L’Association paysanne pour la réhabilitation et la protection des Pygmées (PREPPYG Asbl) s’est dite très inquiète et a condamné avec véhémence le massacre des Pygmées perpétré par les rebelles ADF dans un campement des peuples autochtones situé au quartier de Ngadi, dans la ville de Beni, la nuit du samedi au dimanche 31 mai dernier.
Le secrétaire exécutif de PREPPYG, Buthelezi Kambale Kakevire, a déclaré avoir été profondément choqué par ce massacre de civils innocents. Selon lui, il est inconcevable de voir les peuples autochtones être tués presque au cœur de la ville de Beni.
Buthelezi Kambale Kakevire estime que les Pygmées devraient bénéficier d’une protection effective conformément à la loi promulguée en 2022 par le Président de la République démocratique du Congo.
“Nous avons été très choqués et nous le sommes encore, car il n’est pas concevable qu’un peuple aussi pacifique et inoffensif soit sauvagement massacré. Nous déplorons également qu’un tel acte puisse se produire au cœur même de la ville de Beni. Il est vraiment regrettable que des peuples qui devraient être protégés par la loi promulguée en 2022 par le Chef de l’État soient ainsi massacrés”, a-t-il regretté.
Par ailleurs, le responsable de PREPPYG a indiqué que le décès de l’artiste musicien Nzanzu Mangese traduit davantage l’extermination de la culture des premiers occupants de la RDC. Il a souligné que cet artiste, tué par les ADF, était un représentant incontournable des Pygmées au niveau national. Selon lui, la mort de Nzanzu Mangese constitue une perte immense pour la culture pygmée.
“Cet acte contribue à l’extermination que subissent actuellement les peuples pygmées. Cette disparition se confirme également par une forme d’élimination culturelle. Un peuple sans culture n’existe pas, car la culture constitue le fondement même de toute communauté. Mangese représentait un véritable espoir pour la jeunesse pygmée, non seulement à Beni, mais aussi dans l’ensemble de la République Démocratique du Congo. Je rappelle qu’en 2022, il s’était personnellement impliqué auprès de la coordination nationale des peuples autochtones pour témoigner de son soutien à la vulgarisation de la loi que venait de promulguer le Chef de l’État. Sa disparition constitue donc une perte considérable pour la culture des peuples autochtones de la RDC,” a déploré Buthelezi Kambale Kakevire.

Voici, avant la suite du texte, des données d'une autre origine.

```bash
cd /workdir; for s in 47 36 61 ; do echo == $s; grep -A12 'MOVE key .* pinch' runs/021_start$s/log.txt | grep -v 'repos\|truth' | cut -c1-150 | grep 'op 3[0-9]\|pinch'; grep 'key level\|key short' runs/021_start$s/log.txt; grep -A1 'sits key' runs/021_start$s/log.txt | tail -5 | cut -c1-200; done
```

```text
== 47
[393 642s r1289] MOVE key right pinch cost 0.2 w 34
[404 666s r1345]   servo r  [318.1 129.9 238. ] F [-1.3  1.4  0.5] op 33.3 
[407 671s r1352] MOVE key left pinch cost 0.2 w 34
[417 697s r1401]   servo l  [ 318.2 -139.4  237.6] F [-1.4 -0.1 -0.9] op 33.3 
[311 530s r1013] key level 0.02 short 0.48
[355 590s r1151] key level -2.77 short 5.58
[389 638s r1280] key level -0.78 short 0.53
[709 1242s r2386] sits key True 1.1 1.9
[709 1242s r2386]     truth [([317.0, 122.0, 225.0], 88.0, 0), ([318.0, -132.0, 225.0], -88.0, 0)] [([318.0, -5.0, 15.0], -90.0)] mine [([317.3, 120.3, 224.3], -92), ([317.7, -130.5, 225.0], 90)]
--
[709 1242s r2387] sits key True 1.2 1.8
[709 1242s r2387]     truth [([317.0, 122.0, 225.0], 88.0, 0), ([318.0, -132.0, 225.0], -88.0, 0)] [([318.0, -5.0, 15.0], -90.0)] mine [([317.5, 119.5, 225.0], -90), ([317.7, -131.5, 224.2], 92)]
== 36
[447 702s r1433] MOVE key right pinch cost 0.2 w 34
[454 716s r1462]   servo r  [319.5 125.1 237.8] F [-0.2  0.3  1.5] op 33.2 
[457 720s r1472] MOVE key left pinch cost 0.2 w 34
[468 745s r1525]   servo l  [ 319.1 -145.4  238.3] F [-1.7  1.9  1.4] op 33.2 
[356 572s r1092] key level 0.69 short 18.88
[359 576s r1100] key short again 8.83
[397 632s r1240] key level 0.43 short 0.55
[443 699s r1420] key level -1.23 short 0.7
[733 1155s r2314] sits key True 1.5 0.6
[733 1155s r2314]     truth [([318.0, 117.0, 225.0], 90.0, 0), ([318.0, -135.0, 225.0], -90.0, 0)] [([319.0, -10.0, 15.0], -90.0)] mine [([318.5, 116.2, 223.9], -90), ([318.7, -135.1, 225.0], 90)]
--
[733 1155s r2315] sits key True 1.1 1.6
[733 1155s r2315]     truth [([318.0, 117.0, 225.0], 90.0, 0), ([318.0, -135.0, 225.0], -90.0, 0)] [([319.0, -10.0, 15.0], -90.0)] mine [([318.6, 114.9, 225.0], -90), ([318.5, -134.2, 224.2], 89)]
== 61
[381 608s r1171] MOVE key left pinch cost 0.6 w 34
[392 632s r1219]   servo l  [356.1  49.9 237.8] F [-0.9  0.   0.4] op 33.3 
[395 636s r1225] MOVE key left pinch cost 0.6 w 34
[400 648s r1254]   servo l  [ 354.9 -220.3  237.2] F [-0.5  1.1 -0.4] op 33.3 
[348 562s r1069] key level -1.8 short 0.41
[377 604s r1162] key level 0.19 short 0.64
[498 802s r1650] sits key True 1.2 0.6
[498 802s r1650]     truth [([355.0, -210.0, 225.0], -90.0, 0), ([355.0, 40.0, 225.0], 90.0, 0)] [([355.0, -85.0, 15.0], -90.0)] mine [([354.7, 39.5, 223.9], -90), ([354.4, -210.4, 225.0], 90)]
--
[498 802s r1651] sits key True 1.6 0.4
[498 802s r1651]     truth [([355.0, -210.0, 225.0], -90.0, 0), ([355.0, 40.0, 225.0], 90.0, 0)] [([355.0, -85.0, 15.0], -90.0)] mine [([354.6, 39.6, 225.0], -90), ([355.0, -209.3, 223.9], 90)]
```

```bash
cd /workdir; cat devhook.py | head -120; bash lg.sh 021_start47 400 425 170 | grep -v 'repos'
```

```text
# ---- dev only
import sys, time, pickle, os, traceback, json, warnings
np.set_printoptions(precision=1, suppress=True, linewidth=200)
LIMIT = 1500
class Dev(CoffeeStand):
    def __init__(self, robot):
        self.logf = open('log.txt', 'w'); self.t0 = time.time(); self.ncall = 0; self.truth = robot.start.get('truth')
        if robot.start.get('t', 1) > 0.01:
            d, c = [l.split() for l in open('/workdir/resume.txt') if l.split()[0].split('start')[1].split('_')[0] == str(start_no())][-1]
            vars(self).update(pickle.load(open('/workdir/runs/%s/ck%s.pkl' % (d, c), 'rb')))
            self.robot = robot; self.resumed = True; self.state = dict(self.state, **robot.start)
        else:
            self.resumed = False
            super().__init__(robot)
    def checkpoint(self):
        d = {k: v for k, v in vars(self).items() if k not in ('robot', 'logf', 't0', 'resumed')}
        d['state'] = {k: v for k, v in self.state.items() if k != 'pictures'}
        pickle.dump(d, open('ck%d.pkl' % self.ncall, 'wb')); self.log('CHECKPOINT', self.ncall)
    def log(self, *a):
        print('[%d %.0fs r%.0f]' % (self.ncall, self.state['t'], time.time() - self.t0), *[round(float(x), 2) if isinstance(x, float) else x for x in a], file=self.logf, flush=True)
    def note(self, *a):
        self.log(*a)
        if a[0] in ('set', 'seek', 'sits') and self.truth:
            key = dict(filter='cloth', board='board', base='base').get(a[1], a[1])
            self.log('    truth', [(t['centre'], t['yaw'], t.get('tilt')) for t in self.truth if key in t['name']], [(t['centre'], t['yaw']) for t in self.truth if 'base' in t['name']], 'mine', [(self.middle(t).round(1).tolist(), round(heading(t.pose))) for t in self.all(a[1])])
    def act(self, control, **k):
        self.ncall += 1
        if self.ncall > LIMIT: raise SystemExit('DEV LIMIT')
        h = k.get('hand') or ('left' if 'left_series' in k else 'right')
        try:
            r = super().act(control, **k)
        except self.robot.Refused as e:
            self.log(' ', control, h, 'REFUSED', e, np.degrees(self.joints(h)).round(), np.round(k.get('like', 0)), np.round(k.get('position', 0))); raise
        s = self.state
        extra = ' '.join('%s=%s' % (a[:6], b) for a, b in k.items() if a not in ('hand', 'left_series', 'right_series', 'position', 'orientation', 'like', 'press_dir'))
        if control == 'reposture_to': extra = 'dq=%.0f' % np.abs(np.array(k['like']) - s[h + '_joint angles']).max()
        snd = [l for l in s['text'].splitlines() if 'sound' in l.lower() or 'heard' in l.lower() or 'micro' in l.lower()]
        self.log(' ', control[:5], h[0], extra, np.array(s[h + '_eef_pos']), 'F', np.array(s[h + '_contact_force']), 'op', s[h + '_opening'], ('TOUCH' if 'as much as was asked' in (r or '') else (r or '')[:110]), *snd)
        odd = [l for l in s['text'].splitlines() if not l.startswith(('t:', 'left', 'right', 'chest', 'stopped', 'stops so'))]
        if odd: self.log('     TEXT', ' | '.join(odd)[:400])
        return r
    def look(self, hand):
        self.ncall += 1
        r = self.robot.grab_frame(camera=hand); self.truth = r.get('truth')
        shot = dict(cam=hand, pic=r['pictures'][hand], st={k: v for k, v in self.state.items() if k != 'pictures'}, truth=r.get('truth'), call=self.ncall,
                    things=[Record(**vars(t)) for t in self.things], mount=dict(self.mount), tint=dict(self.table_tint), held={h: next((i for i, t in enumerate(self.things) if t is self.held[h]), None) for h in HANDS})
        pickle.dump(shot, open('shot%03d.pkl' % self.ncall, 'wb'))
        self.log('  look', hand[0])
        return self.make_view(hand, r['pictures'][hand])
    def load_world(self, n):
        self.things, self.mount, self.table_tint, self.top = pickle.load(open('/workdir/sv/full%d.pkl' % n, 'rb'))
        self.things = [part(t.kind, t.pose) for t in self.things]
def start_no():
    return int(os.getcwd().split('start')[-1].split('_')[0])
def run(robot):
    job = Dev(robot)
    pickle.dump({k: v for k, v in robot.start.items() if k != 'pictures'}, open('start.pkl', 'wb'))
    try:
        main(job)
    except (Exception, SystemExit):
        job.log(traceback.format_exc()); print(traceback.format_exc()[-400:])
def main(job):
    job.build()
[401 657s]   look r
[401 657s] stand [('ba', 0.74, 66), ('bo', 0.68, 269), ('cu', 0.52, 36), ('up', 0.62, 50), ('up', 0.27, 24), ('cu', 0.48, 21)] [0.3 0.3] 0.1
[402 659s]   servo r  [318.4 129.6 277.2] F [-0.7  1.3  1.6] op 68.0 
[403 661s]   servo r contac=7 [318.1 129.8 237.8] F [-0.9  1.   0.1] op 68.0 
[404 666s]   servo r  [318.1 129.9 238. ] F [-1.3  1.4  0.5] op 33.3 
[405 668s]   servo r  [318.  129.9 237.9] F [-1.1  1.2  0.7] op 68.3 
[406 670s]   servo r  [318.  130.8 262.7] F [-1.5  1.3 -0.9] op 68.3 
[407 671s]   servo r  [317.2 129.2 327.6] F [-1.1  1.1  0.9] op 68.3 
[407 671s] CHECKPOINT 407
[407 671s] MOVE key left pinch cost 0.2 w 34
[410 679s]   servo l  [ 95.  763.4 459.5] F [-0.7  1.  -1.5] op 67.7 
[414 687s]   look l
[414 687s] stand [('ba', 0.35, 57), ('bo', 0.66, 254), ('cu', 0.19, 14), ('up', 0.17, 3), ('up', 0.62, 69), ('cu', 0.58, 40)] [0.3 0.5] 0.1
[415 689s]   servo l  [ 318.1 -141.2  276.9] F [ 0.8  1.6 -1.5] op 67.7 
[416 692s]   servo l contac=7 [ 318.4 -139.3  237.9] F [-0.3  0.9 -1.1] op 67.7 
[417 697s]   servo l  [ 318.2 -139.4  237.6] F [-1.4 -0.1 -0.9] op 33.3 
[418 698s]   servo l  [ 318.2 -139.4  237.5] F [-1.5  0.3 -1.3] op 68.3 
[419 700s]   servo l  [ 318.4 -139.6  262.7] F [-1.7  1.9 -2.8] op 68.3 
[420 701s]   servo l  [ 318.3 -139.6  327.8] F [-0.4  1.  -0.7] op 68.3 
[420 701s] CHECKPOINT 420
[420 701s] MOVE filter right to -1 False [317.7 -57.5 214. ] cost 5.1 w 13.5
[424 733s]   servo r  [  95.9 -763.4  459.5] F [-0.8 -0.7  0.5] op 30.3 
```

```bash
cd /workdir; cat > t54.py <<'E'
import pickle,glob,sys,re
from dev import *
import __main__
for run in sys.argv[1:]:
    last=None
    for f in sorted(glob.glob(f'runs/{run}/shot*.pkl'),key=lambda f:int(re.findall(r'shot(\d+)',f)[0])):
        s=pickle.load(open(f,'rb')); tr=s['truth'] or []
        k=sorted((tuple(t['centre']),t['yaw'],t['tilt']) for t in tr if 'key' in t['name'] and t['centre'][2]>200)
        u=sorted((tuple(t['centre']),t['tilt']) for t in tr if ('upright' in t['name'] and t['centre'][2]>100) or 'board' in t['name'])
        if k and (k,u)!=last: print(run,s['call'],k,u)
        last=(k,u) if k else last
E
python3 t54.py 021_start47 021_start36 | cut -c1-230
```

Monsieur Buthelezi Kambale Kakevire a également rappelé qu’au-delà de l’insécurité, les Pygmées font face à de nombreux autres défis, notamment les difficultés d’accès à la terre, le manque de services sociaux de base ainsi que la discrimination sociale. Face à cette situation, PREPPYG lance un SOS aux autorités du pays afin qu’elles fassent de la sécurisation des peuples autochtones une priorité.
“Les peuples autochtones sont victimes de nombreuses exactions. L’accès à la terre est devenu un problème majeur. Alors qu’ils sont considérés comme les premiers occupants de ces terres, ils devraient être les premiers à en jouir, contrairement à la situation actuelle. Ils n’ont pas un accès suffisant aux services sociaux de base, notamment à l’éducation, aux soins de santé, à l’eau potable, à un habitat décent ainsi qu’aux marchés. À cela s’ajoute la discrimination sociale dont ils sont régulièrement victimes. Les difficultés auxquelles ils font face sont nombreuses. Nous réitérons notre appel aux autorités compétentes afin qu’elles se penchent sérieusement sur la question de la sécurité des peuples autochtones dans leurs milieux naturels de vie, mais aussi dans leurs zones de refuge,” précise le secrétaire exécutif de la PREPPYG.
Il sied de rappeler que les rebelles ADF ont lancé une attaque contre le campement des Pygmées la nuit du samedi 30 mai, faisant un bilan de six morts parmi eux.